R Recensione

6/10

Envelopes

Here Comes The Wind

Un paio di anni fa, durante una cena estiva a casa di amici, incontrai un simpatico svedese giramondo. La discussione cadde ben presto sulla musica, essendo il suo paese un produttivo esportatore di band più o meno gradevoli, ma sempre a loro modo curiose. Il caso ha voluto che in quel periodo stessi ascoltando il debutto degli Envelopes, band di Malmoe (ma con una vocalist francese) tra l'indie e il twee-pop; lo dissi con baldanza allo svedese giramondo, e lui, pacioso, mi rispose di essere un caro amico del loro ex bassista. Ex bassista, mi informò, perché il successo inatteso del primo disco aveva portato a discordie finite con il suo allontanamento, mentre gli altri membri si relegavano in un rifugio nella campagna inglese alla ricerca di compattezza e nuove idee.

La soluzione dell’esilio collettivo non mi ha mai dato l’idea di funzionare (vedere, per restare nella Svezia recente, alla voce Saybia), sicché la mia attesa dei nuovi Envelopes era condita di sana diffidenza. In effetti il risultato non è propriamente un bijoux: "Here Comes The Wind" prosegue nella linea giocattolosa e dadaista del debutto, "Demon", senza averne, però, la genuinità e l’incoscienza.

Il sound sgangherato delle buste, certo, continua a mescolare generi e influenze, con mosse squilibrate e a tratti deliranti, al limite del demenziale, isolandosi dal filone dell’indie-rock più sregolato (Architecture In Helsinki, I’m From Barcelona, Los Campesinos!) nel nome di un fondo più rozzo e tagliente, tra i Pixies e la cultura punk scandinava (The Hives su tutti). Quello che manca, in un quadro tutto sommato apprezzabile, è la capacità di dare respiro alle idee, di coinvolgere nel gioco anche chi ascolta, di reggere per un disco intero.

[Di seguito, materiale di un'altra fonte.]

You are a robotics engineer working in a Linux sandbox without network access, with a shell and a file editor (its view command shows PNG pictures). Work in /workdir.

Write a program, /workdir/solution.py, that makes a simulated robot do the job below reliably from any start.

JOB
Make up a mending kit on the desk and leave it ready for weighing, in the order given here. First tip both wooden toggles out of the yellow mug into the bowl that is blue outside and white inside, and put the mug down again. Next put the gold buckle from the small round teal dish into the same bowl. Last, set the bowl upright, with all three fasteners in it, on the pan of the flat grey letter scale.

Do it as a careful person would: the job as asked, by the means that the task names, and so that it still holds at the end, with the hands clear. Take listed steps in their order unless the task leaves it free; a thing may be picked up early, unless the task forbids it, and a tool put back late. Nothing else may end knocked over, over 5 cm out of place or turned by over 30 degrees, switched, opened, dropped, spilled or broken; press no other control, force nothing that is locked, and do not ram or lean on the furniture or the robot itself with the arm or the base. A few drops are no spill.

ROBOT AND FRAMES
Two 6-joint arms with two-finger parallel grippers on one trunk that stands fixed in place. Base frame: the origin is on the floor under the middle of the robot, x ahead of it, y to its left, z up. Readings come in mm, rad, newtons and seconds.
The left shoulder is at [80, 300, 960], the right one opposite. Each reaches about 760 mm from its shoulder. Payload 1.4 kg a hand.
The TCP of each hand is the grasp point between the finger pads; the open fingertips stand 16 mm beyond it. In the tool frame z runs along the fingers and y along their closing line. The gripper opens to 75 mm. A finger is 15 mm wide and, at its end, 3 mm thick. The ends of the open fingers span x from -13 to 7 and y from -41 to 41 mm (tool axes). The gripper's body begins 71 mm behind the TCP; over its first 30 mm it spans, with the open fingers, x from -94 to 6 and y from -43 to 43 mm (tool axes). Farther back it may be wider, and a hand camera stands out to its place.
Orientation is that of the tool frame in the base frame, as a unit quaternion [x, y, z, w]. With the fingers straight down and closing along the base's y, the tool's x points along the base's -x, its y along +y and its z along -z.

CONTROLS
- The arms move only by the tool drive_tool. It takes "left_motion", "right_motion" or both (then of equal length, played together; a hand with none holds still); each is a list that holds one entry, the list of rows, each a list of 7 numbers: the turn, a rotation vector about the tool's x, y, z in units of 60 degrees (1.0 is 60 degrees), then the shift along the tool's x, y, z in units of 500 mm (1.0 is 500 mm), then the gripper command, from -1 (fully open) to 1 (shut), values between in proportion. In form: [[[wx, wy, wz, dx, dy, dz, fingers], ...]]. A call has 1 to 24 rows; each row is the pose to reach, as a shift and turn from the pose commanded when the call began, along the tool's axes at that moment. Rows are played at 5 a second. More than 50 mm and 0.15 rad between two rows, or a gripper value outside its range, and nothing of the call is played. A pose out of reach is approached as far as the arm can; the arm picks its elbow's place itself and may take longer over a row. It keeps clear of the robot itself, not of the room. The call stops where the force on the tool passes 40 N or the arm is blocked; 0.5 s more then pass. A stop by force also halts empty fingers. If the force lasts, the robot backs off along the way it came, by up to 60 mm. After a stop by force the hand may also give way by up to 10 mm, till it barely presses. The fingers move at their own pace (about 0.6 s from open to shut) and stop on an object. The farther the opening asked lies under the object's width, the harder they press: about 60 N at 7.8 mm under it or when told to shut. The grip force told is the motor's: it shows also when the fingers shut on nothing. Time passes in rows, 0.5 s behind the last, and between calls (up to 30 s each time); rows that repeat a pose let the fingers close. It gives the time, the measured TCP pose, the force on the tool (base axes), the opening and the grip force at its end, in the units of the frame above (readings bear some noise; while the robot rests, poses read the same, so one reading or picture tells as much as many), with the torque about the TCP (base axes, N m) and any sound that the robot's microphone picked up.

"Frejazz", ad esempio, è una sconnessa successione di suoni dissonanti e parole sgrammaticate che rasenta il camp, ma che non lascia il segno. Preferibili, rispetto agli esperimenti più estremi ("Put On Hold", electro-punk con citazione iniziale alla robotica krafwerkiana; "I’m In Love And I Don’t Care Who Knows It", ascoltando la quale si può ancora sentire l’odore dell’alcol che l’ha verosimilmente generata), i momenti più melodici: "Heaven", neo-glam romantico che rifà il verso ai Pixies e agli Sparks di "Never Turn Your Back On Mother Earth"; le cavalcate dall’aria country "Smoke In The Desert, Eating The Sand, Hide In The Grass" e "Life On The Beach". Irresistibile "I’d Like 2 C U", che parte con una tonalità per cambiarla dopo quindici secondi: musica de-strutturata, imprevedibile, che prende una filastrocca e la estenua di ripetizioni scombinate. Mattoncini Lego assemblati da un pazzo.

Il tutto è condito dalla voce puerile di Audrey Pic (quasi imbarazzante in "Boat", folk infantile con coda nonsense), da coloriture vivaci, toni avvinazzati, cori scanzonati, rimandi ludici, come se i B52’s fossero stati immersi in un mix di birra, limonata e vernice gialla. Che poi il disco abbia una copertina brumosa degna dei Canti di Ossian conferma soltanto l’alto grado di follia della band, e segnala che qualcosa, dalla reclusione alto-britannica in cerca di idee, è almeno scaturito. Non un disco memorabile, ma un tocco estetico del tutto incongruo. Piuttosto di niente, meglio piuttosto.